First, when there is a sharp shift in murder rates, increased cleavages will likely occur in between-group attitudes (e.g., Republicans vs. Democrats), and there will likely be an overall change in public opinion toward that issue. When subsequent data are released that does not represent a major shift, little if any change will likely occur until another sharp shift takes place. The question is whether the 12% decrease in murders in 2023 and the 16% or higher decrease of 2024 will result in between-group shifts, in particular Republican voters, in 2025.

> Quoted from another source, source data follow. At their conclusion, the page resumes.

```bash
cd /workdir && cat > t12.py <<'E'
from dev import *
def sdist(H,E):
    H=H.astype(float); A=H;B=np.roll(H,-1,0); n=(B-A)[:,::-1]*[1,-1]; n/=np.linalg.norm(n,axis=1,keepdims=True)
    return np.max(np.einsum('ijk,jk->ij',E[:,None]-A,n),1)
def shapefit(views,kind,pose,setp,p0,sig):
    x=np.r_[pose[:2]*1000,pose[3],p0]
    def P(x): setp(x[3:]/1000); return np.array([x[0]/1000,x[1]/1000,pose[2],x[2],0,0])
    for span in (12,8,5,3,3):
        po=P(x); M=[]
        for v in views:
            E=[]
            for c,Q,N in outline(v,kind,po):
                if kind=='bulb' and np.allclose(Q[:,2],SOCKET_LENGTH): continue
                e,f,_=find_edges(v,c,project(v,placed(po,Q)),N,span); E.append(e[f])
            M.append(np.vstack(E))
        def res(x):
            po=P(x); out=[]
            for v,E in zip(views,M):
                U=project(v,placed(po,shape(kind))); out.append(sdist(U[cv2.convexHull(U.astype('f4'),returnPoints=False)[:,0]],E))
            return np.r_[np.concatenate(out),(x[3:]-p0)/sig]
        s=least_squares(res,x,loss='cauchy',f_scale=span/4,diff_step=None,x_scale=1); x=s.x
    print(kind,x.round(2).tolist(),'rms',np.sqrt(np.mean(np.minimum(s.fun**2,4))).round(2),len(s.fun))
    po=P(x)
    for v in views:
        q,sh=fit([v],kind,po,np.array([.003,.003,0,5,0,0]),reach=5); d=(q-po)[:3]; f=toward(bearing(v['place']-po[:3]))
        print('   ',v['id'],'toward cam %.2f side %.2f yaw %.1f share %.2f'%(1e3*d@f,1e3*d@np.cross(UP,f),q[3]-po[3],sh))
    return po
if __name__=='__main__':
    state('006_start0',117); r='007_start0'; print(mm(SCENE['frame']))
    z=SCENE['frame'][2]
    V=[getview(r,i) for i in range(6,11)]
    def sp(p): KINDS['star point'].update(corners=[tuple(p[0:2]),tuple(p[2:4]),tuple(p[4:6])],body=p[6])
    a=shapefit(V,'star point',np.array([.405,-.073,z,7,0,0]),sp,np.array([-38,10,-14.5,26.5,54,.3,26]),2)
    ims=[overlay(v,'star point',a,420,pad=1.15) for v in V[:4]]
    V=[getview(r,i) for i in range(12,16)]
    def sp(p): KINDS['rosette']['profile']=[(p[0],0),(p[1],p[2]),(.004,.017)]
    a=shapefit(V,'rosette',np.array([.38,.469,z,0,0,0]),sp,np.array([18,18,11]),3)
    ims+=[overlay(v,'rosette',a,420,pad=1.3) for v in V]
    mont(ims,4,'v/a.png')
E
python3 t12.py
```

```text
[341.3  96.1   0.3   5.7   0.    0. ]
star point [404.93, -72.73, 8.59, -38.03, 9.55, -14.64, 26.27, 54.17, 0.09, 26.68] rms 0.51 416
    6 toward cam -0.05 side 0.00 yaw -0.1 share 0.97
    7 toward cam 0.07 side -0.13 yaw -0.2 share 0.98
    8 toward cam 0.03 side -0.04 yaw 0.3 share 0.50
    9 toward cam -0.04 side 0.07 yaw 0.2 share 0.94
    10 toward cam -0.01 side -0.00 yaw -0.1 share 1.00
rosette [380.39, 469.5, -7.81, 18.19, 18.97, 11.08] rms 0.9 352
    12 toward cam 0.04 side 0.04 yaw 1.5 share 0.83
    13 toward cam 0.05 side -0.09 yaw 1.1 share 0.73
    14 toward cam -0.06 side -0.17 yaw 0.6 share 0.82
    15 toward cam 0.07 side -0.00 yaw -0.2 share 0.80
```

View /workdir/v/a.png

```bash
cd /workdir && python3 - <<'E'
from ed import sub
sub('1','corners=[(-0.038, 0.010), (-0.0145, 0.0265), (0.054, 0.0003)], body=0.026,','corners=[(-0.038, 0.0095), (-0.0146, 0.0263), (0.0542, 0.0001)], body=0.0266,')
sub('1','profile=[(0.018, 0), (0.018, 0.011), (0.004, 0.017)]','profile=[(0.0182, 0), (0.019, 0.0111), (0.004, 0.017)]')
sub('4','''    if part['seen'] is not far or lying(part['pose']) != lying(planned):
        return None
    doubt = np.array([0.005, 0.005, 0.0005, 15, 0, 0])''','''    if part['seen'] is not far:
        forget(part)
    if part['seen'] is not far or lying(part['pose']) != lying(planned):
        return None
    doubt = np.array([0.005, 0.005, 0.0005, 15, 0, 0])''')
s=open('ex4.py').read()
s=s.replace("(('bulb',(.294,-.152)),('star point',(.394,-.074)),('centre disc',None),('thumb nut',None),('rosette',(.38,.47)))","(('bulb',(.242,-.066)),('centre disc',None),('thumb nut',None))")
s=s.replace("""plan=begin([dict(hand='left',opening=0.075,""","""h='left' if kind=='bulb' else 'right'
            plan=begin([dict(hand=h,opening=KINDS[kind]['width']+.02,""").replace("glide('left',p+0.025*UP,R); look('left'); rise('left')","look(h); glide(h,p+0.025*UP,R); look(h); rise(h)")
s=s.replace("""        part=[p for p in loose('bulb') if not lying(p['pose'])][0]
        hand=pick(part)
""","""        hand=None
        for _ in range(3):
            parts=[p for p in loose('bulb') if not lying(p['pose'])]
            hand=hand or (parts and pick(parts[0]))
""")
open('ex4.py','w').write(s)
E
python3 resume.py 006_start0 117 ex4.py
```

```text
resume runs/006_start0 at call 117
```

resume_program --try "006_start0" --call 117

Second, in addition to crime data and public sentiment becoming unaligned after 2001, a major transformation in public opinion dynamics occurred in 2020 and consolidated in the 2024 election. Namely, growing numbers of Americans see crime through pure partisan lenses. In 2001, the views of Republicans, Independents and Democrats on crime prevalence were indistinguishable. In 2024, there is a gap of almost 60 percentage points between how Republicans and Democrats perceive crime. The question of how those patterns will move in 2025 under a new president remains open.
Third, trust in government has reached historic lows. There appears to be an inverse relationship between perceived crime prevalence and trust in government. Put another way, fighting crime and restoring trust in the government’s ability to fight crime must be seen as interrelated activities.
In short, even as America and New York are experiencing significant crime reductions, due to significant fragmentation and polarization, many people remain convinced that things are trending in the wrong direction. More than before, people only trust the government response to crime if it coincides with the political position they prefer. This is a problem that needs urgently to be solved. We need broad nonpartisan social and political agreements on how to fight crime, particularly lethal and violent crime, and how to measure its prevalence and incidence.